A Look Back On 2016: Music


Posted December 28, 2016 in Music

2016 is nearly done, so we thought we’d take a look back on some of the stuff we’ve done this year. Here’s a run-through all the music interviews (there’s a LOT) we did in 2016.

HEART/ DANCER

It’s definitely just the way the music turns out, we don’t aim for any certain genre. Though, one thing we do aim for more consciously is the feeling of a song. We almost always decide beforehand exactly what feeling the song is going to be about.

FRANCIS

Photo: Sofia Stolpe

Marathon is about that struggle to keep your faith in a better tomorrow and more or less a tribute to people who stay passionate about solidarity, humanity and all the worlds’ children. We are all the same, and it’s so very important that we remember that and strive to make a difference rather than just giving up.

 

AMANDA BERGMAN

It’s a relief for sure. I’ve been working so long, so I’m just happy that I finally made it. It’s a bit surreal to me even that it’s actually done, but I’m just very happy about it. I definitely view this album as a debut album, it’s a way to get out there and have a platform to build from.

1900

Photo: Anna Ledin Wiren

I was playing with Bob Hund and working on a different solo album that I released a few years ago. But a year and a half ago I took out the old tape recorders and started playing with them, and I just realised that I missed the sound of tape, and I just wanted to try and do it again. And I had a few songs that felt like they could be 1900 songs, so I started recording again.

 

VÄSTERBRON

Photo: Daniel Lydman Swensson

We wanted the album to be quality over quantity. There’s no point in having a song that maybe only three or four people will like if we think it sucks and don’t want to have it. We wanted it to be short and leave the listeners wanting more.

MAGIC POTION

Photo: Klara Ferm

The philosophy we had for this record was that when we write pop music, it’s not a science or an attempt to do mind-bending stuff. We tried to put at least one funny thing in every song. So every song has at least one element or point where something strange happens. So with one, we just took the tape recorder and dropped the speed, on another we threw in some weird synth sounds, just to keep it refreshing to ourselves.

LEON

It’s crazy, because I just thought the other day about how it hasn’t even been a year since I put my song on Soundcloud. I just talked to my producer the other day in the studio, and we were like ‘This is insane!’.

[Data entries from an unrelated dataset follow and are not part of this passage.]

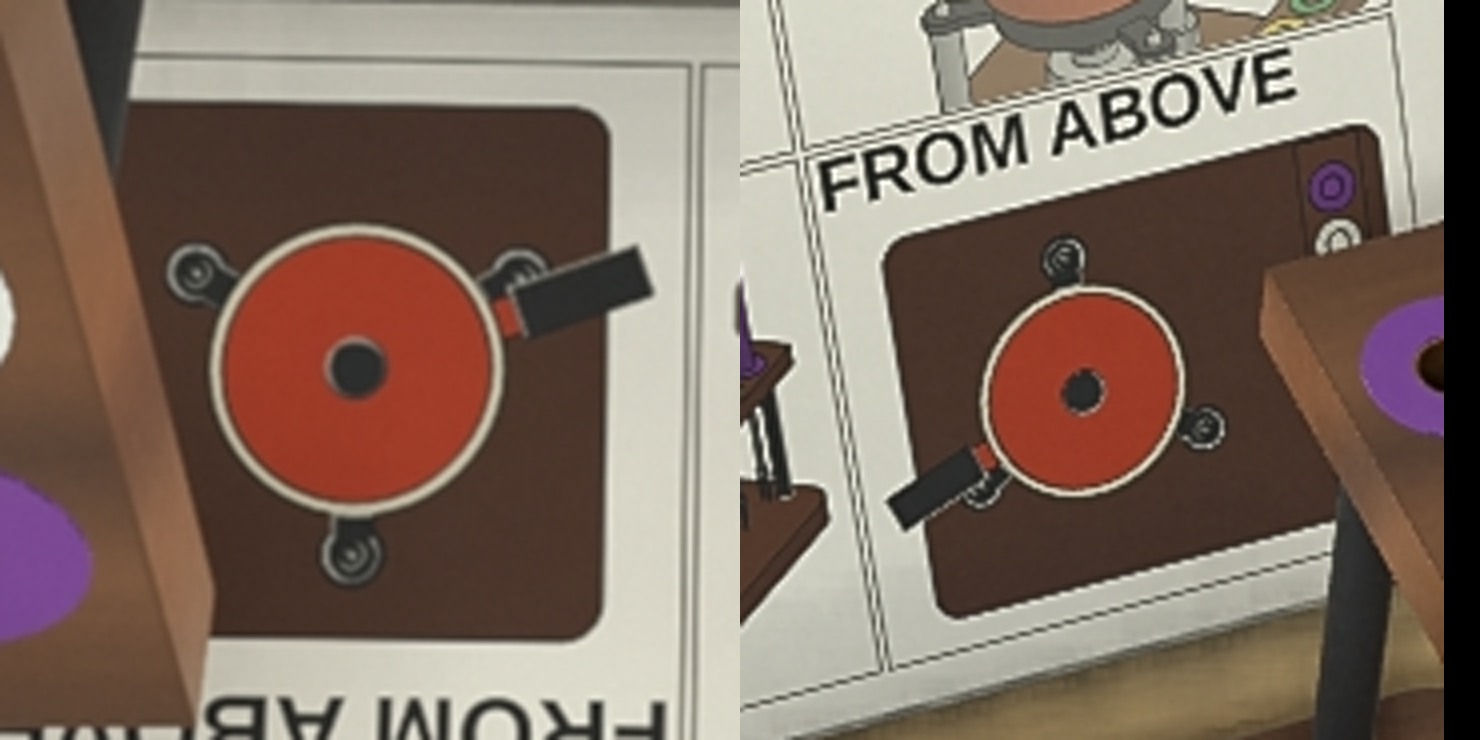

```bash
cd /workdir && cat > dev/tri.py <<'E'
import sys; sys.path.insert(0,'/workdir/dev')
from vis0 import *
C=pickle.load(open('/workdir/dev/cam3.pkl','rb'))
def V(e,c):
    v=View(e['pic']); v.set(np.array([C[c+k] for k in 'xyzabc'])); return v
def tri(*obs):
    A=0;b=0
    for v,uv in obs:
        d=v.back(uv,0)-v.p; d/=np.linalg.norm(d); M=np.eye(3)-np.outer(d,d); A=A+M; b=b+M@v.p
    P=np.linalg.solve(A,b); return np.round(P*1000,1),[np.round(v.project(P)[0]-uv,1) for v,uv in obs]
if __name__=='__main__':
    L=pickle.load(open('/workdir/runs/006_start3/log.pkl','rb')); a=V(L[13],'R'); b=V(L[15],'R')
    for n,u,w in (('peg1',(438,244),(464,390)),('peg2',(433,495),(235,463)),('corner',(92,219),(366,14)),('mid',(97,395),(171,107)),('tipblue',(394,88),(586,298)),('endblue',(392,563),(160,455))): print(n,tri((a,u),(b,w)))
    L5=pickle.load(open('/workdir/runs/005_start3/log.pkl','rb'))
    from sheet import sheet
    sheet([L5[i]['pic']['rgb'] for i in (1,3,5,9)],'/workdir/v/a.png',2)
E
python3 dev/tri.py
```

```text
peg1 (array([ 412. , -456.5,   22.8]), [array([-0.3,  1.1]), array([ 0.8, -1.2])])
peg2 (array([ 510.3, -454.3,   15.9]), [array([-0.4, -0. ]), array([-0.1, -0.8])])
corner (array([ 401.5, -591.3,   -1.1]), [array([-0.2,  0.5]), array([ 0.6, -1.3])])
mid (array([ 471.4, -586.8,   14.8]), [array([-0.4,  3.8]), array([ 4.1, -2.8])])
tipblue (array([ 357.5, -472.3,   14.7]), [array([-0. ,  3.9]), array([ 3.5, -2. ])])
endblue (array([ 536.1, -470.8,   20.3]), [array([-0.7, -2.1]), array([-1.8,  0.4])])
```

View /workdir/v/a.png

It’s not even been a year and we’ve been travelling everywhere. I was in the States for the first time last year, I was in London, and in England, for the first time just a month ago. So I’ve been to all these places. It’s slowly starting to feel normal, but in the beginning I didn’t really know what was happening

EL PERRO DEL MAR

It started with me going to a musical instrument museum with my son, because I knew there was a room there where you could try out different instruments. I recorded those, and I felt like it was something I wanted to work with. I knew I wanted to do something that was very rhythmic, that was dancey but not in a Western way

MOON CITY BOYS

Photo: Fredrik Andersson Andersson

It was really intense, which is a good thing and sometimes a bad thing also. We bunkered up and we wrote the songs and recorded them in just a couple of weeks. Our philosophy in the band is pretty much the Please Kill Me philosophy, if you want to do it you should do it. You shouldn’t over-think and over-analyse every aspect of everything. If you want to record a song that you think is good at that point in time you should just do it. It’s not really our thing to just sit for a year or two years and just mix and edit forever, so it would be strange if we did that.

TIGER LOU

Photo: Mathias Johansson

I always write songs, and I always have to decide beforehand what I’m writing for, which project and what kind of song I want to make. For a number of years I really made an effort not to write Tiger Lou songs, and I didn’t want them to sound like Tiger Lou songs, and I hid my guitar, y’know, all of that. But at the end of the day this is my outlet, and this is my style of songwriting. And it felt very relaxing admitting to yourself that this is it! There’s no point trying to change it, this is the natural state of the song.

 

MABEL

I think I didn’t really think it was strange or different to any other families growing up. When you’re a kid you just think everybody’s life is like this. But yeah, when I was a kid I was constantly surrounded by creative people. I think creative people are quite emotional people, which I definitely was from a young age, and my parents and other people around me just taught me that you can use that. If it’s sadness, pain or frustration, you can use it to make things that are nice and beautiful. I learned that from a young age.

HATER

Photo: Petter Dahlström

We recorded the album this summer with Joakim Lindberg out on the countryside and are very much looking forward to the release. A really good album that we’re super proud of, we wrote eleven songs in a month and nine of them ended up on the album. They all feel connected even though they’re often very different from each other.